Issue #19057 has been updated by Eregon (Benoit Daloze).
I am not sure there is an easier path here, IMO it's OK for some extensions to break
while they test against ruby-head, and to adapt to it (and we are not close to December).
It would be nicer to deprecate first, but I am not sure how feasible is that.
It seems maybe GCC & Clang might support deprecating struct members:
https://stackoverflow.com/questions/22823477/c-portable-way-to-deprecate-st…
Then we could deprecate every member of `rb_io_t`.
That seems useful, even if the warning only works on those compilers, most people would
see it.
That said, even with deprecations for one release I'm pretty sure not all extensions
using rb_io_t members will have migrated, so there will be some breakage anyway, just like
for every deprecated thing.
But if extensions didn't migrate for more than a year, then it's really on them if
they did not address it in time.
Another way could be to deprecate `GetOpenFile` (or the whole struct type if that's
possible).
But that seems difficult because many `rb_io_*` functions take a rb_io_t*, e.g., `FILE
*rb_io_stdio_file(rb_io_t *fptr);`, so we would then need to add a variant taking `VALUE
io` for all of these (with another name).
There is less value in that, because if `rb_io_t` is opaque these functions are not really
problematic, e.g.

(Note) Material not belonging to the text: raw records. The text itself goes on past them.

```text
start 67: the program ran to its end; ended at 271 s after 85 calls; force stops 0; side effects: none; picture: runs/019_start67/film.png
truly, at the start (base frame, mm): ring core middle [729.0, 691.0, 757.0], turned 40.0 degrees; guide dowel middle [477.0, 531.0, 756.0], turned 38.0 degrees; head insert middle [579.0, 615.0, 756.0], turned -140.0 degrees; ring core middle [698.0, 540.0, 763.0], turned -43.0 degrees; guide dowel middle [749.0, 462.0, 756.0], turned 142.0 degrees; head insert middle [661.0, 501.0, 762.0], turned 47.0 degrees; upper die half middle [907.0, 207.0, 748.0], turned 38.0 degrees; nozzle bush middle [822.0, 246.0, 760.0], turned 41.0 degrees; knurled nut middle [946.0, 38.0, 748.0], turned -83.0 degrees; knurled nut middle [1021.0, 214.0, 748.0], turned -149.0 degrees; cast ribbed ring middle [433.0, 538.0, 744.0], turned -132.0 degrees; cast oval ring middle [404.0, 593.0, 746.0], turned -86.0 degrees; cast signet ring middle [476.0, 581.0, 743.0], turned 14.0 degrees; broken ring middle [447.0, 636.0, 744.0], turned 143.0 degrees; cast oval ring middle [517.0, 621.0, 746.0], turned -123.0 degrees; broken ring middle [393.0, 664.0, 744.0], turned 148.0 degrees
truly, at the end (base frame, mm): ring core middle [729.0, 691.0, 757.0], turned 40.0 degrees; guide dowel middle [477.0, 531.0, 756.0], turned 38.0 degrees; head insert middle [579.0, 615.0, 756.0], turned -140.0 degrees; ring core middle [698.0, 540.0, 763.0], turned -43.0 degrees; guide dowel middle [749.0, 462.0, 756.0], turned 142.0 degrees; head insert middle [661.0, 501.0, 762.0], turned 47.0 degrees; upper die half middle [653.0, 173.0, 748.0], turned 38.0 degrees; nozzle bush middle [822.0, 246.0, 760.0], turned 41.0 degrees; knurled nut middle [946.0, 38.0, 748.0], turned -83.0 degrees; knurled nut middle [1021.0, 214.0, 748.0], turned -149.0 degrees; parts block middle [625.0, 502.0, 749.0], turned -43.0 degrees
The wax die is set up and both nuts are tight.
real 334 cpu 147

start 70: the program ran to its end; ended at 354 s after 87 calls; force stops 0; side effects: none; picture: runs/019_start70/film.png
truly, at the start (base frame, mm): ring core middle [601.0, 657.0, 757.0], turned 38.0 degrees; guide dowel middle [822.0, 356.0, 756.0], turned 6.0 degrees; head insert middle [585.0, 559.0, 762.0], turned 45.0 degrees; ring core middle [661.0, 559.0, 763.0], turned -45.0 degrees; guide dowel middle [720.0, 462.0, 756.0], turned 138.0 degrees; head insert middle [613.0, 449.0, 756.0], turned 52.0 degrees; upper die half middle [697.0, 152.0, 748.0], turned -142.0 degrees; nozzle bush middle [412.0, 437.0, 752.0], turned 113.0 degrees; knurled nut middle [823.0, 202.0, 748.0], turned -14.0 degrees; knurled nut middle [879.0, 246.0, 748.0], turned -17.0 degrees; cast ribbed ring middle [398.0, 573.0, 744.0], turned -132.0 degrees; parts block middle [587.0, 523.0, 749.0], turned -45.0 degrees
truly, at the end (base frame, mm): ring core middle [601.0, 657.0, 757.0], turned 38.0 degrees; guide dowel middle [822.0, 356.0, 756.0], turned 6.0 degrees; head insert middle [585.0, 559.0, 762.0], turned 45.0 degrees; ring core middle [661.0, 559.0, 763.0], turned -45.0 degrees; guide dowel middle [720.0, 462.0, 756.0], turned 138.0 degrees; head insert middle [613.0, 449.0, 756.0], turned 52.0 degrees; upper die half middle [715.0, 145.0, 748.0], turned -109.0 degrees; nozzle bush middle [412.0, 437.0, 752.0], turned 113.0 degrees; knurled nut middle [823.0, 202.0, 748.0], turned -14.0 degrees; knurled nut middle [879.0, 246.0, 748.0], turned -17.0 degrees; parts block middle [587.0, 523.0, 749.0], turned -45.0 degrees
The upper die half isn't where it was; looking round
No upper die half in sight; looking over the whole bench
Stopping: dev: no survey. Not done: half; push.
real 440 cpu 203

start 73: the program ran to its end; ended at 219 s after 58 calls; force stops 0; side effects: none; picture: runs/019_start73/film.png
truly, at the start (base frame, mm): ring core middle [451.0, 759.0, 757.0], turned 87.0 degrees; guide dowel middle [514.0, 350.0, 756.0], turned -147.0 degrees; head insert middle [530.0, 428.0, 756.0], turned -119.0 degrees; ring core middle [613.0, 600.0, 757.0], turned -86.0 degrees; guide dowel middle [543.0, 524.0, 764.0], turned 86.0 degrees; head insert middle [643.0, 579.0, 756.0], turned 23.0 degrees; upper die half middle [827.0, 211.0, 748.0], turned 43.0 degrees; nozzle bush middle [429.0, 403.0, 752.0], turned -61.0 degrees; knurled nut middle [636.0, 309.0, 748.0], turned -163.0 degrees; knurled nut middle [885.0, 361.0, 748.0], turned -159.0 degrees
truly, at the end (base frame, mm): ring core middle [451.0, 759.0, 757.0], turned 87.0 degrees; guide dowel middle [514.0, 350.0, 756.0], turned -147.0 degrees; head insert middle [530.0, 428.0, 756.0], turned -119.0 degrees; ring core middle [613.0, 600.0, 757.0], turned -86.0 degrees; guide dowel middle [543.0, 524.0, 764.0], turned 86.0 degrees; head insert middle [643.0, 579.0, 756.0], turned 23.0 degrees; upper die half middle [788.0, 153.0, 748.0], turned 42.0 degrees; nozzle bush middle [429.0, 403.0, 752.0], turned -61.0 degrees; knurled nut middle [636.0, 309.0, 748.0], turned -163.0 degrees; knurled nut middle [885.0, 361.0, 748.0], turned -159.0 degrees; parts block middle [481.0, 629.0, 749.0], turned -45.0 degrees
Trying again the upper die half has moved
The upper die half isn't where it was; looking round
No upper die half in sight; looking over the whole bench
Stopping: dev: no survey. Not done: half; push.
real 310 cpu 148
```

TruffleRuby could just return and cast the `io` for `GetOpenFile(io)`,
and it would require larger efforts to migrate.
The last paragraph of
https://bugs.ruby-lang.org/issues/19057#note-2 was mentioning
similar ideas about deprecation.
----------------------------------------
Feature #19057: Hide implementation of `rb_io_t`.
https://bugs.ruby-lang.org/issues/19057#change-103379
* Author: ioquatix (Samuel Williams)
* Status: Assigned
* Priority: Normal
* Assignee: ioquatix (Samuel Williams)
----------------------------------------
In order to make improvements to the IO implementation like
<https://bugs.ruby-lang.org/issues/18455>, we need to add new fields to `struct
rb_io_t`.
By the way, ending types in `_t` is not recommended by POSIX, so I'm also trying to
rename the internal implementation to drop `_t` where possible during this conversion.
Anyway, we should try to hide the implementation of `struct rb_io`. Ideally, we don't
expose any of it, but the problem is backwards compatibility.
So, in order to remain backwards compatibility, we should expose some fields of `struct
rb_io`, the most commonly used one is `fd` and `mode`, but several others are commonly
used.
There are many fields which should not be exposed because they are implementation
details.
## Current proposal
The current proposed change <https://github.com/ruby/ruby/pull/6511> creates two
structs:
```c
// include/ruby/io.h
#ifndef RB_IO_T
struct rb_io {
int fd;
// ... public fields ...
};
#else
struct rb_io;
#endif
// internal/io.h
#define RB_IO_T
struct rb_io {
int fd;
// ... public fields ...
// ... private fields ...
};
```
However, we are not 100% confident this is safe according to the C specification. My
experience is not sufficiently wide to say this is safe in practice, but it does look okay
to both myself, and @Eregon + @tenderlovemaking have both given some kind of approval.
That being said, maybe it's not safe.
There are two alternatives:
## Hide all details
We can make public `struct rb_io` completely invisible.
```c
// include/ruby/io.h
#define RB_IO_HIDDEN
struct rb_io;
int rb_ioptr_descriptor(struct rb_io *ioptr); // accessor for previously visible state.
// internal/io.h
struct rb_io {
// ... all fields ...
};
```
This would only be forwards compatible, and code would need to feature detect like this:
```c
#ifdef RB_IO_HIDDEN
#define RB_IOPTR_DESCRIPTOR rb_ioptr_descriptor
#else
#define RB_IOPTR_DESCRIPTOR(ioptr) rb_ioptr_descriptor(ioptr)
#endif
```
## Nested public interface
Alternatively, we can nest the public fields into the private struct:
```c
// include/ruby/io.h
struct rb_io_public {
int fd;
// ... public fields ...
};
// internal/io.h
#define RB_IO_T
struct rb_io {
struct rb_io_public public;
// ... private fields ...
};
```
## Considerations
I personally think the "Hide all details" implementation is the best, but
it's also the lest compatible. This is also what we are ultimately aiming for, whether
we decide to take an intermediate "compatibility step" is up to us.
I think "Nested public interface" is messy and introduces more complexity, but
it might be slightly better defined than the "Current proposal" which might
create undefined behaviour. That being said, all the tests are passing.